On the cover: Della Graham, left, and Lillian Jones in "A Raisin in the Sun."

Some people find it convenient to describe Hansberry's play as "black theater," but most of the issues it addresses transcend race -- i.e., the desire for a better life in a good neighborhood, the problems caused by poverty and lack of education, racial prejudice, cultural identity, the role of women in the home and in the workplace, and women's access to abortion.

"Beneatha, throughout the play, is the one who is supposed to be distinct from the rest of the family because her English is more standard," Jones said. "She's the first person in the family to go to college (and) her speech is generally a bit different from the family. When I think about Beneatha and her speech, I guess a lot of people will find it offensive -- and some people don't particularly put that much emphasis on it -- when somebody says 'you don't sound like you're black.' "
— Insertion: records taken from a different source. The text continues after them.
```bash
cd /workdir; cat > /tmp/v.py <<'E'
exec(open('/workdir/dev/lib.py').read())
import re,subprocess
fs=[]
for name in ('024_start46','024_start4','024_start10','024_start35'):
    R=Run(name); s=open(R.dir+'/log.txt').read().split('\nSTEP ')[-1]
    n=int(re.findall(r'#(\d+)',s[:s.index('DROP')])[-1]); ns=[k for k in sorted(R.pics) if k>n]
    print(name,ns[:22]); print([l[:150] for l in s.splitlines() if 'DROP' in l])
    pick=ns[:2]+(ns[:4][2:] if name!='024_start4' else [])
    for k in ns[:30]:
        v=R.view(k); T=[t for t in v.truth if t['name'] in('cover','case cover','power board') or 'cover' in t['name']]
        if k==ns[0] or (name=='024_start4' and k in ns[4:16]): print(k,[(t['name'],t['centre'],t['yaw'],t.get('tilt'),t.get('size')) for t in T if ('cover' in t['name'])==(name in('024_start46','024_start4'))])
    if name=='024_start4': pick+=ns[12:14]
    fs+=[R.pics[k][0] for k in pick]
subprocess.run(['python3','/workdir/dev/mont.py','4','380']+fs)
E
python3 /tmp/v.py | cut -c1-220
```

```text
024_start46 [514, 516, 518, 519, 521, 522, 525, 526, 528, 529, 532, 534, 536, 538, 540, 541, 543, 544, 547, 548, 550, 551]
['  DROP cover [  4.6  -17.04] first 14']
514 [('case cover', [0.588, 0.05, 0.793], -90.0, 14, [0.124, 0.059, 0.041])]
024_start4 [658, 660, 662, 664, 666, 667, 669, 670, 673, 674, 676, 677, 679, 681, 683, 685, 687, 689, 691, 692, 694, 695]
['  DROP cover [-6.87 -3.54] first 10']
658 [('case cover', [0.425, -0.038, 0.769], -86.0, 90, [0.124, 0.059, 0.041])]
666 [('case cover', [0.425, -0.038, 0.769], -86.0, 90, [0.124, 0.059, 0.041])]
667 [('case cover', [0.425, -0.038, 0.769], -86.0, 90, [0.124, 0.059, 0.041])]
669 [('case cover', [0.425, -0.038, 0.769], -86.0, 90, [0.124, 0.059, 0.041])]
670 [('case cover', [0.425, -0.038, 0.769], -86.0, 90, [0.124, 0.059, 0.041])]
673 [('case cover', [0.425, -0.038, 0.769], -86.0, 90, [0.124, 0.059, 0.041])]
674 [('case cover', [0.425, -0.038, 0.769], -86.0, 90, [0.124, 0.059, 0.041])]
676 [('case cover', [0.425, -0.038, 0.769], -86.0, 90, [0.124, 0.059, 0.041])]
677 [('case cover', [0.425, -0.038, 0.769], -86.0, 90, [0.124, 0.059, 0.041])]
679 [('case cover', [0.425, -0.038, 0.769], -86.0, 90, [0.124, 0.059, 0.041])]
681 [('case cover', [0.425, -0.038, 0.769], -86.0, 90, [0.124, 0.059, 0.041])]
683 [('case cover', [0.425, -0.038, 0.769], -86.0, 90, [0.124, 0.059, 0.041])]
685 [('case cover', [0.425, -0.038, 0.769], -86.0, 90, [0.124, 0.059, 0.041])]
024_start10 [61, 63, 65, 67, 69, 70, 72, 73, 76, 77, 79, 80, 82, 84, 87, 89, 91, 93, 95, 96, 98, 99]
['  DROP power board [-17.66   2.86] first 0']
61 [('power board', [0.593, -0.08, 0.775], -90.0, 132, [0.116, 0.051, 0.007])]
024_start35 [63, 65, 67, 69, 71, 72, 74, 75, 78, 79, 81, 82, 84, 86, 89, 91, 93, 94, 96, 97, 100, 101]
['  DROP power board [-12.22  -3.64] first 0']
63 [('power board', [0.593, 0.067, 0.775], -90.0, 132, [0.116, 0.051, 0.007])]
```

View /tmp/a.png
JONES' involvement in theater began with school plays and continued with professional work on the mainland before she moved to Hawaii four years ago. In fact, she first did "A Raisin In the Sun" "years ago" with a theater group in Nashville, and says that doing "Raisin" again has been great fun.

"I've found it interesting that my emotions are at different places this time. I don't recall feeling the way that I'm feeling now, but no matter how many times we rehearse, it is always so enriching and so rewarding that we still can spark various conversations from it ... and I love the fact that we can still generate dialogue, in spite of having worked on this script for a couple of months. You can never get enough of it."